Наступило лето. Белые ночи околдовали меня. Ровно в полночь я отправлялся гулять и медленно шел Вознесенским проспектом. Вот памятник императора Николая. Конь и всадник точно вырезаны из черного картона. Белая мгла плывет и тает. Исаакий дымится. Медный всадник! Никогда не мог глядеть я в лицо Петру белой ночью; уверен, что тема "Медного всадника" родилась у Пушкина в одну из таких ночей. "Ужасен он в окрестной мгле!" Ужасен тем, что медное лицо все время меняется.

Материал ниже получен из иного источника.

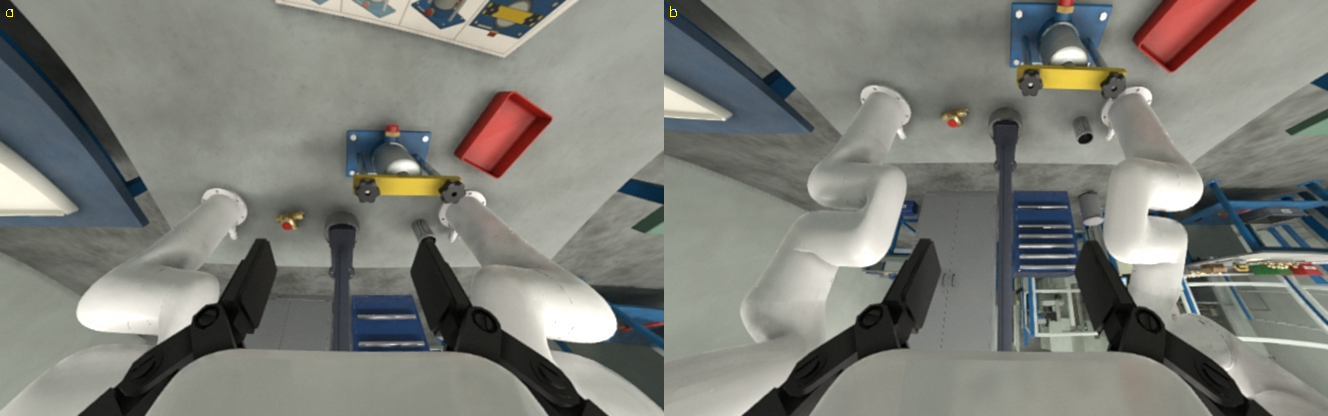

Бродил я по набережной, каналами, вдоль дворцов. Выходил на Невский. У Доминика рюмка портвейну и пирожок. О, петербургские ночи!
Два года подряд встречал я незнакомца, приставшего ко мне на Невском в мой первый приезд. Весной 1911 г. столкнулись мы на Сенной. Он шел мрачный, в том же пальто и котелке, уже совсем истертых. По блеснувшему взгляду я догадался, что он меня узнал; наверное, остановился и смотрит вслед. Я ускорил шаги. Прошел еще год. Я сидел на Конногвардейском бульваре в ясный апрельский день. Гляжу, идет мой незнакомец и садится подле. Котелок и пальто в какой-то чешуе, сам грязный и непричесанный. Смотрит. Вижу опять узнал и вспомнил. Молчание. -- "Позвольте спросить, который час?" Я сказал. Он все смотрел на меня. Я встал и пошел в редакцию. В другой раз на улице подле меня остановился крытый автомобиль. Рука в военном обшлаге изнутри отворила дверцу. Выпорхнула девушка, почти подросток. Автомобиль повернул обратно. Девушка быстро пошла по тротуару, придерживая платье, на ходу застегивая жакет. Щеки ее горели, прическа сбилась.
Ремизов познакомил меня с А. М. Коноплянцевым, автором статей о Константине Леонтьеве. В Луна-Парке мы смотрели дикарей; в саду раскинулся их целый поселок. Чернокожие в шалашах пекли маисовые лепешки, метали копья, испуская военный клич. Библиограф А. Г. Фомин пригласил меня к себе в Царское. С трепетом обошел я парк и озера, овеянные гением Пушкина.